Aifos adeuda a organismos públicos cerca de 65 millones, de los que 49 millones son créditos privilegiados y el resto ordinarios. “Tenemos activos para garantizar el pago de los créditos privilegiados con Hacienda”, asegura Ruiz. “La alternativa a no firmar el convenio simplemente es la liquidación”, advierte.

Demandas por más de 1.800 millones a los bancos acreedores

Los bancos acreedores de Aifos reclaman a la compañía 571 millones de euros. Constituyen la parte más dura en la negociación de convenio de acreedores. “No quieren saber nada de nosotros, no nos reciben”, dice Jesús Ruiz. Para forzar una negociación sobre la deuda bancaria, Aifos o sociedades acreedoras ha presentado 132 demandas contra entidades, a las que reclama 1.882 millones de euros. “Aifos entiende que algunas de las operaciones de financiación son susceptibles de retrotraerse o que existen situaciones de administraciones de hecho en las que ha incurrido la banca”.

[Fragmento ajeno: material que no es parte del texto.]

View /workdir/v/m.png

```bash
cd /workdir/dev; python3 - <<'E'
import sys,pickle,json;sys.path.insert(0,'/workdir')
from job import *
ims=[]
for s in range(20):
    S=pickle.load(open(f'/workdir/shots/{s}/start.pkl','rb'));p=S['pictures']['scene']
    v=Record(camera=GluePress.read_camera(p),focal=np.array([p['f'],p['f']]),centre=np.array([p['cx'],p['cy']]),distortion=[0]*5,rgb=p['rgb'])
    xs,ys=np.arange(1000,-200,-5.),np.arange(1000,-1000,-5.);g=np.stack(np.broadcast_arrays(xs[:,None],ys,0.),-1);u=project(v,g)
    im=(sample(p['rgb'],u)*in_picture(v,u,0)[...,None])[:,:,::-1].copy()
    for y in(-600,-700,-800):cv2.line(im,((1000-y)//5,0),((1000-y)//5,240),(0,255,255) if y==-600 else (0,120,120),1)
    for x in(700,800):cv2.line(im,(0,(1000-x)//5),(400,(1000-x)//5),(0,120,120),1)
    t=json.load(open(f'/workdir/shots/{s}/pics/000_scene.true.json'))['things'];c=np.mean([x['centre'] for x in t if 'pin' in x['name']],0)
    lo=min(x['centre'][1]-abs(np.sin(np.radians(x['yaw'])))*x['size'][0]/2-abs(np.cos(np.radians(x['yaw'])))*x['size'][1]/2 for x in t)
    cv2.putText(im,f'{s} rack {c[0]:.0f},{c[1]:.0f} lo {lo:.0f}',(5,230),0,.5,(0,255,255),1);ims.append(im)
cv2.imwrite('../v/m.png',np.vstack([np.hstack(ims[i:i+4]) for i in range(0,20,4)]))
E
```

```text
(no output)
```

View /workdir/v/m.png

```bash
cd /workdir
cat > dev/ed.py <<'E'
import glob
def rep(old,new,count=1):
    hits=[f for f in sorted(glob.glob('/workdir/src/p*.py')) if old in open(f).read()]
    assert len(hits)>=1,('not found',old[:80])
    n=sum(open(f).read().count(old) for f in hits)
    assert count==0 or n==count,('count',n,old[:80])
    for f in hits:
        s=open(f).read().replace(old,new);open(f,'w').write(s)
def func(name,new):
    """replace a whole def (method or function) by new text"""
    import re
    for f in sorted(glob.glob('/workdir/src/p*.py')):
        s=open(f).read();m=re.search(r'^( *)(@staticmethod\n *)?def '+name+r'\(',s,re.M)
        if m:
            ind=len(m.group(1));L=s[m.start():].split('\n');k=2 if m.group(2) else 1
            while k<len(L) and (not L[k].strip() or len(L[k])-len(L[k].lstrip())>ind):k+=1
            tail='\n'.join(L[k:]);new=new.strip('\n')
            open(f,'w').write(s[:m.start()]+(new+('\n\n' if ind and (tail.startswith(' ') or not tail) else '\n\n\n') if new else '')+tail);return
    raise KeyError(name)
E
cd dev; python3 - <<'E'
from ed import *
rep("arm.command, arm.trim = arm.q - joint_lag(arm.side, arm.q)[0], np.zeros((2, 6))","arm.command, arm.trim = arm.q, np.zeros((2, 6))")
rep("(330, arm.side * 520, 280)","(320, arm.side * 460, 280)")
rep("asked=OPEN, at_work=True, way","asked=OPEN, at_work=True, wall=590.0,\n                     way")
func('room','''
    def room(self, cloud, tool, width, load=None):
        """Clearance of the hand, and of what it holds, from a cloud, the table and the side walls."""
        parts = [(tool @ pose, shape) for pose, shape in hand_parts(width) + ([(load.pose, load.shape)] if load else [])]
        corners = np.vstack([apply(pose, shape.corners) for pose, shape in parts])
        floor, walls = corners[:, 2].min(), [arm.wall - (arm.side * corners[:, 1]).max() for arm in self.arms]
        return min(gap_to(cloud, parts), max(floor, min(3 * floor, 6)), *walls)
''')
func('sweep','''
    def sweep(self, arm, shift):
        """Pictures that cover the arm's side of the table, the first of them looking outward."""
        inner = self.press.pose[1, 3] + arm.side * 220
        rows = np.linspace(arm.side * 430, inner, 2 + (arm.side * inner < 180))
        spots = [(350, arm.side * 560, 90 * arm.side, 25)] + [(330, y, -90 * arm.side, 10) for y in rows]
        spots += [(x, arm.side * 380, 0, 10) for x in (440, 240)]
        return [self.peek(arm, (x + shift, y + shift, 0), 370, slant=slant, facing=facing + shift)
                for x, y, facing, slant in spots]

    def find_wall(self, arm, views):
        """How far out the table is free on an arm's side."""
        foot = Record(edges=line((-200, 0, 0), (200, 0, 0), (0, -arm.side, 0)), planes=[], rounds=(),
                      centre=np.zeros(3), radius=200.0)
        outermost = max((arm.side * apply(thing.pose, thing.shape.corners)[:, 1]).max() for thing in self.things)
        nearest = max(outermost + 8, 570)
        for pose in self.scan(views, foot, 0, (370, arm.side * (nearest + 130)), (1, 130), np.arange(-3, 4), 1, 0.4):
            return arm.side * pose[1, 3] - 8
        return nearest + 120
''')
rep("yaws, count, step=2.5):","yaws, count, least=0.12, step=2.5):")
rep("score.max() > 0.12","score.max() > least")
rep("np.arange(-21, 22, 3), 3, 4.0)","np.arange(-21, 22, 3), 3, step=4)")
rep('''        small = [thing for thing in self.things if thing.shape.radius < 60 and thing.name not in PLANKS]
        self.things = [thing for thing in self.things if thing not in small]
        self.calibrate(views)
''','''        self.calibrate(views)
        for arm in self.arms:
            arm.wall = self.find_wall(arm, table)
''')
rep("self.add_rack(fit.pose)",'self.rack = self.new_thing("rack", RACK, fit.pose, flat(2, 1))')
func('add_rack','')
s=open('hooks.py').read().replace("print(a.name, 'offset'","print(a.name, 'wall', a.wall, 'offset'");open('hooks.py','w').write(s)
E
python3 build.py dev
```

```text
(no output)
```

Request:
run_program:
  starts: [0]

Con la presentación de las demandas, que entorpece la actividad en el juzgado mercantil de Málaga donde se sigue el concurso de Aifos, la inmobiliaria paraliza los embargos de activos que ejecutarían los bancos acreedores, al menos hasta que se dicte sentencia. Además, asegura el presidente de Aifos, los bancos se arriesgan a una sentencia en contra, y asegura que ya ha logrado tres favorables valoradas en 55,8 millones. “Caixa Catalunya fue condenada por administradora de hecho de promociones de Aifos y sus créditos se han convertido en subordinados”, afirma. “Todo lo que saquemos de los juicios va para los acreedores”, dice. Los administradores concursales de Aifos no apoyan esta vía.

La detención de ejecutivos de Aifos por Malaya y las sentencias en contra impiden una relación fluida con los bancos. “Sí, cometí errores”, admite Ruiz, que ha sido condenado a un año de prisión por cohecho y a otros dos por un convenio lesivo para el Ayuntamiento de Marbella. “¿Si lo he pasado mal...? Es la familia quien más lo sufre”, comenta. “No valoré el daño reputacional a la compañía”, reconoce.

De una plantilla de 2.600 personas a otra de 60

En 2006, Aifos era la mayor inmobiliaria residencial de Andalucía. La compañía, que desde 1994 ha levantado 18.000 viviendas (ninguna en Marbella, donde posee dos hoteles), empleaba a 2.600 personas, contaba con 53 oficinas propias en cuatro países y una red de 4.700 agencias inmobiliarias en toda Europa. En 2005 había ingresado 347 millones y alcanzado un ebitda de 137 millones. En 2006 el grupo encargó a UBS un estudio de salida a Bolsa. Todo estaba preparado para que Aifos saltara al parqué, con una previsión de negocio para 2008 de 890 millones. Pero en julio de 2006 fueron detenidos el presidente, Jesús Ruiz Casado; el director general de la compañía, Jenaro Briales, y el director financiero, José Andrés León. Entonces el fiscal jefe de la Fiscalía Anticorrupción, Antonio Salinas, explicó que el presidente y los administradores de Aifos habían pagado cuatro millones de euros a Juan Antonio Roca a cambio de licencias urbanísticas. La implicación de Aifos en Malaya supuso el fin financiero. Los bancos cerraron las puertas a la compañía, que pudo aguantar tres años más antes de declararse en concurso de acreedores.

Aifos, que ahora emplea a 60 personas, ha preparado un plan de negocio “diseñado para poder devolver el 45% de la deuda a los acreedores ordinarios en 15 años”. La generación de ingresos prevista se basa en el desarrollo y venta de producto terminado y gestión de promociones, hasta lograr 255,6 millones (se genera el 84% de los ingresos del plan con los activos que ahora son propiedad de Aifos, explica el grupo) y en la negociación con la banca para liberar activos. Aifos prevé poner a la venta viviendas por 100.000 euros, vendiendo 100 al año a partir del tercer año de salida del concurso.